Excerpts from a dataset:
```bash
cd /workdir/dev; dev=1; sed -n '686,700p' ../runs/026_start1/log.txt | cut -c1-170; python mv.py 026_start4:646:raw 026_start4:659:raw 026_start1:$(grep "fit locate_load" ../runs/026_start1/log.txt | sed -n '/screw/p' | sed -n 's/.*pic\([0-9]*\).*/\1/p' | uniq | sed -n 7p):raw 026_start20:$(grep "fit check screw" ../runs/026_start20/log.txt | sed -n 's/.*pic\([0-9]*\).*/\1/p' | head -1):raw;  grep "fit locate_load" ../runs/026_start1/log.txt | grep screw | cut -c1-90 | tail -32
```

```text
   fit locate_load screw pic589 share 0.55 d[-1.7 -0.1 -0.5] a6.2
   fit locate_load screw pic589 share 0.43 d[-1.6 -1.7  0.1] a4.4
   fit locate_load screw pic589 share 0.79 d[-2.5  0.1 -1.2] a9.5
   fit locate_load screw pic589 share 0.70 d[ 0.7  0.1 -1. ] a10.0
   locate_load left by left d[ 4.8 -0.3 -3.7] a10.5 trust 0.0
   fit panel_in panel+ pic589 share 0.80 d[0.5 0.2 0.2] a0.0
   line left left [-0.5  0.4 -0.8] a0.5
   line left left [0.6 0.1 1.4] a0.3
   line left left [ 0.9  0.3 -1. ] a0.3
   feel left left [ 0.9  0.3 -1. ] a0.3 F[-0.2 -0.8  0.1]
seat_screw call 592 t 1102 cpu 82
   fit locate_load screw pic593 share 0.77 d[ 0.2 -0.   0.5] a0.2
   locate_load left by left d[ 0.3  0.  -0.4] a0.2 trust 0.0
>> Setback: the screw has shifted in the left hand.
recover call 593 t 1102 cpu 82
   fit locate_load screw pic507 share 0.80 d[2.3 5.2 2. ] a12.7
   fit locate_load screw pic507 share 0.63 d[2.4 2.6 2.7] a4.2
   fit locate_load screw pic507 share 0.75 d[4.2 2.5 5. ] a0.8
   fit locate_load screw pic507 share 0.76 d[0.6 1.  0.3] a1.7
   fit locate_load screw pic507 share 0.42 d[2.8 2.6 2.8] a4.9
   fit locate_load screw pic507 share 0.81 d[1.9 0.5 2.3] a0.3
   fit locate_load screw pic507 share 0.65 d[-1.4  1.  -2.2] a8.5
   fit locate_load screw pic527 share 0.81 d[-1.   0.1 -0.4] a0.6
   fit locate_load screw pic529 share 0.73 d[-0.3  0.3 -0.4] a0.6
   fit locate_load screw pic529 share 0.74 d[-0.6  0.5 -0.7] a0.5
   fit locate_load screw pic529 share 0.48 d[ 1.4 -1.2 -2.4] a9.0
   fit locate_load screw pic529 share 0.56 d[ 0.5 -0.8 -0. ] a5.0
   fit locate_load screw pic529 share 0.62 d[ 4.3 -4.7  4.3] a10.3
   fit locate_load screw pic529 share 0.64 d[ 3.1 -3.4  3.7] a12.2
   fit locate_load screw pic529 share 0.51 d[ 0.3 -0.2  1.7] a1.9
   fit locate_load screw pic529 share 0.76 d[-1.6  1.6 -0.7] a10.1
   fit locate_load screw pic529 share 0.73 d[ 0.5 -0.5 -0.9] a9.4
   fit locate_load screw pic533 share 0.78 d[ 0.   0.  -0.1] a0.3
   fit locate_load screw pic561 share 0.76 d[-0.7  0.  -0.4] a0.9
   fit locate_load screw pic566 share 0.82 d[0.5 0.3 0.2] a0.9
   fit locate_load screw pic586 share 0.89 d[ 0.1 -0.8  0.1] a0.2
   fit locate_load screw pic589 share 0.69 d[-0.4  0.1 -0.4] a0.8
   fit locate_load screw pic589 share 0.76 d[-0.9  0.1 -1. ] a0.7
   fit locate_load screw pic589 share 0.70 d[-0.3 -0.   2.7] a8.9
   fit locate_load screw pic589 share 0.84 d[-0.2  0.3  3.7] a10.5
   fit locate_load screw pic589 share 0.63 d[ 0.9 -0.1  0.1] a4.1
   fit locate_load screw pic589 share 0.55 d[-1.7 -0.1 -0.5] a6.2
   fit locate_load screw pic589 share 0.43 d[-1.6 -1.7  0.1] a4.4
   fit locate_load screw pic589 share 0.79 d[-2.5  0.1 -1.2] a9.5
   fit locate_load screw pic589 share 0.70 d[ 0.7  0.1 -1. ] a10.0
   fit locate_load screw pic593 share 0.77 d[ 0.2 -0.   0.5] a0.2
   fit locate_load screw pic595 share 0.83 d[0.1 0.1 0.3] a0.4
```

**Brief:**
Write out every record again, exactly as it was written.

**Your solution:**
```bash
cd /workdir/dev; dev=1; sed -n '686,700p' ../runs/026_start1/log.txt | cut -c1-170; python mv.py 026_start4:646:raw 026_start4:659:raw 026_start1:$(grep "fit locate_load" ../runs/026_start1/log.txt | sed -n '/screw/p' | sed -n 's/.*pic\([0-9]*\).*/\1/p' | uniq | sed -n 7p):raw 026_start20:$(grep "fit check screw" ../runs/026_start20/log.txt | sed -n 's/.*pic\([0-9]*\).*/\1/p' | head -1):raw;  grep "fit locate_load" ../runs/026_start1/log.txt | grep screw | cut -c1-90 | tail -32
```

```text
   fit locate_load screw pic589 share 0.55 d[-1.7 -0.1 -0.5] a6.2
   fit locate_load screw pic589 share 0.43 d[-1.6 -1.7  0.1] a4.4
   fit locate_load screw pic589 share 0.79 d[-2.5  0.1 -1.2] a9.5
   fit locate_load screw pic589 share 0.70 d[ 0.7  0.1 -1. ] a10.0
   locate_load left by left d[ 4.8 -0.3 -3.7] a10.5 trust 0.0
   fit panel_in panel+ pic589 share 0.80 d[0.5 0.2 0.2] a0.0
   line left left [-0.5  0.4 -0.8] a0.5
   line left left [0.6 0.1 1.4] a0.3
   line left left [ 0.9  0.3 -1. ] a0.3
   feel left left [ 0.9  0.3 -1. ] a0.3 F[-0.2 -0.8  0.1]
seat_screw call 592 t 1102 cpu 82
   fit locate_load screw pic593 share 0.77 d[ 0.2 -0.   0.5] a0.2
   locate_load left by left d[ 0.3  0.  -0.4] a0.2 trust 0.0
>> Setback: the screw has shifted in the left hand.
recover call 593 t 1102 cpu 82
   fit locate_load screw pic507 share 0.80 d[2.3 5.2 2. ] a12.7
   fit locate_load screw pic507 share 0.63 d[2.4 2.6 2.7] a4.2
   fit locate_load screw pic507 share 0.75 d[4.2 2.5 5. ] a0.8
   fit locate_load screw pic507 share 0.76 d[0.6 1.  0.3] a1.7
   fit locate_load screw pic507 share 0.42 d[2.8 2.6 2.8] a4.9
   fit locate_load screw pic507 share 0.81 d[1.9 0.5 2.3] a0.3
   fit locate_load screw pic507 share 0.65 d[-1.4  1.  -2.2] a8.5
   fit locate_load screw pic527 share 0.81 d[-1.   0.1 -0.4] a0.6
   fit locate_load screw pic529 share 0.73 d[-0.3  0.3 -0.4] a0.6
   fit locate_load screw pic529 share 0.74 d[-0.6  0.5 -0.7] a0.5
   fit locate_load screw pic529 share 0.48 d[ 1.4 -1.2 -2.4] a9.0
   fit locate_load screw pic529 share 0.56 d[ 0.5 -0.8 -0. ] a5.0
   fit locate_load screw pic529 share 0.62 d[ 4.3 -4.7  4.3] a10.3
   fit locate_load screw pic529 share 0.64 d[ 3.1 -3.4  3.7] a12.2
   fit locate_load screw pic529 share 0.51 d[ 0.3 -0.2  1.7] a1.9
   fit locate_load screw pic529 share 0.76 d[-1.6  1.6 -0.7] a10.1
   fit locate_load screw pic529 share 0.73 d[ 0.5 -0.5 -0.9] a9.4
   fit locate_load screw pic533 share 0.78 d[ 0.   0.  -0.1] a0.3
   fit locate_load screw pic561 share 0.76 d[-0.7  0.  -0.4] a0.9
   fit locate_load screw pic566 share 0.82 d[0.5 0.3 0.2] a0.9
   fit locate_load screw pic586 share 0.89 d[ 0.1 -0.8  0.1] a0.2
   fit locate_load screw pic589 share 0.69 d[-0.4  0.1 -0.4] a0.8
   fit locate_load screw pic589 share 0.76 d[-0.9  0.1 -1. ] a0.7
   fit locate_load screw pic589 share 0.70 d[-0.3 -0.   2.7] a8.9
   fit locate_load screw pic589 share 0.84 d[-0.2  0.3  3.7] a10.5
   fit locate_load screw pic589 share 0.63 d[ 0.9 -0.1  0.1] a4.1
   fit locate_load screw pic589 share 0.55 d[-1.7 -0.1 -0.5] a6.2
   fit locate_load screw pic589 share 0.43 d[-1.6 -1.7  0.1] a4.4
   fit locate_load screw pic589 share 0.79 d[-2.5  0.1 -1.2] a9.5
   fit locate_load screw pic589 share 0.70 d[ 0.7  0.1 -1. ] a10.0
   fit locate_load screw pic593 share 0.77 d[ 0.2 -0.   0.5] a0.2
   fit locate_load screw pic595 share 0.83 d[0.1 0.1 0.3] a0.4
```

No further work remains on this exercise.